Canadian Official Calls for Removal of Key Software From 737 Max

A manager at Canada’s aviation regulator believes that Boeing should remove software that played a role in two deadly crashes of its 737 Max before the plane is cleared to fly again, according to emails between global aviation regulators this week that were reviewed by The New York Times.

The Max has been grounded since March, days after a crash in Ethiopia. Together, the two accidents killed 346 people and have sent Boeing into a crisis. The company is working furiously to get the Max back in service with a fix to the software system, known as MCAS.

“The only way I see moving forward at this point, is that MCAS has to go,” the official, Jim Marko, the manager in aircraft integration and safety assessment at Transport Canada Civil Aviation, wrote in the email. He sent the email on Tuesday to officials at the Federal Aviation Administration, the European Union Aviation Safety Agency and Brazil’s National Civil Aviation Agency.

At least one F.A.A. manager shares his concerns, according to a separate email reviewed by The Times.

Linh Le, a system safety manager at the F.A.A., shared Mr. Marko’s message with others at the agency. He noted that the Canadian official believed that “MCAS introduces catastrophic hazards that weren’t there before,” that “it and the fix add too much complexity,” that “there have been many revisions to the software” and that “each was a band-aid.”

Mr. Le said he had similar misgivings about Boeing’s proposed fix for the Max. “I have held similar perspective (questioning the need for MCAS, at least from the system safety standpoint),” he said in the email to colleagues. It is unclear whether international regulators will take any action in response to Mr. Marko’s concerns.

In his email, Mr. Marko said he was writing the other regulators because he wanted “to get some confidence back to us all that we as Authorities can sleep at night when that day comes when the MAX returns to service.”

He expressed concern that regulators might accept the update to MCAS even as issues with the fix kept cropping up. “This leaves me with a level of uneasiness that I cannot sit idly by and watch it pass by,” Mr. Marko wrote.

Mr. Marko’s email included a PowerPoint presentation expanding on his argument and outlining how Boeing might remove MCAS from the Max. He noted that public confidence in the Max was “LOW.”

In a statement on Friday, Boeing said, “We continue to work with the F.A.A. and global regulators to provide them the information they are requesting to certify the Max for safe return to service.”
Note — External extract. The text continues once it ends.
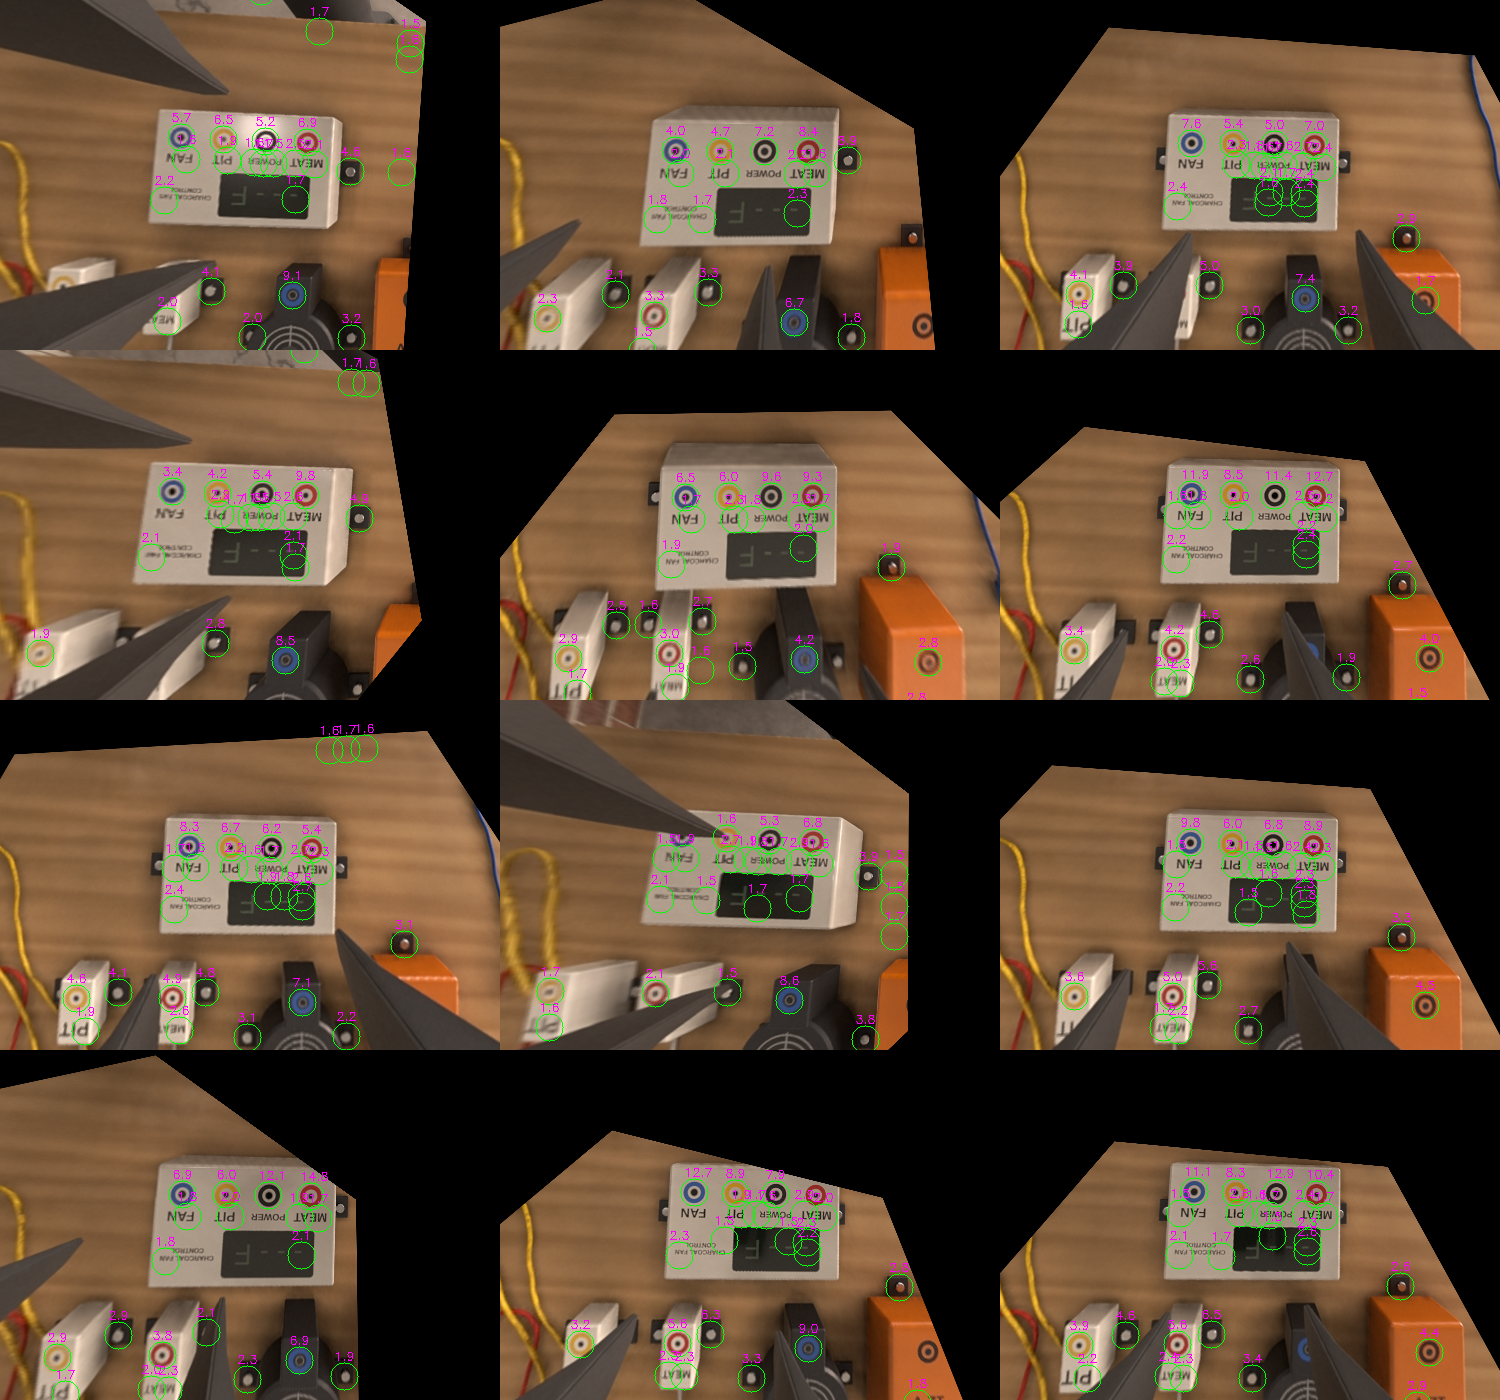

Transport Canada said Friday that Mr. Marko’s position had not been subject to systematic review by the agency.

“The email reflects working-level discussions between highly trained aircraft certification experts of key aviation authorities who have been given wide latitude for assessing all issues and looking at all alternatives for the safe return to service of the aircraft,” Nicholas Robinson, director general of Transport Canada, said in a statement.

An F.A.A. spokesman, Lynn Lunsford, said in a statement: “The F.A.A. and its international partners have engaged in robust discussions at various stages in this process as part of the thorough scrutiny of Boeing’s work. This email is an example of those exchanges.”

The National Civil Aviation Agency of Brazil said it had “received the email and will consider the content along with the studies being conducted on the subject.”

The European Union Aviation Safety Agency did not immediately reply to requests for comment.

International regulators have given no indication that they will require Boeing to remove MCAS from the Max, and Boeing has not proposed that as a potential solution to problems with the plane. Removing MCAS, as Mr. Marko suggests, would further delay the plane’s return.

The 737 Max is Boeing’s best-selling plane. But less than 18 months after it began commercial service, a Max crashed off the coast of Indonesia when MCAS activated because of erroneous data, repeatedly pushing the nose of the plane down. Less than five months later, another Max crashed in Ethiopia under similar circumstances.

After the first crash, Boeing announced that it would update MCAS to make it less powerful and reliant on multiple sensors, instead of just one. But that fix was not completed before the second crash.

Over the past eight months, Boeing has encountered numerous delays as it has worked with the F.A.A. and other global regulators to complete the update to MCAS. The company has been signaling that the F.A.A. could approve the new software as soon as December. But engineers at the agency’s Seattle office have been frustrated in recent months by pressure from the company and their own managers to speed the process along.

Last week, Stephen Dickson, the F.A.A. administrator, acknowledged that some agency employees were feeling pressure to get the Max flying again. He released a video directing employees to “take the time you need” to conduct a methodical review of the plane.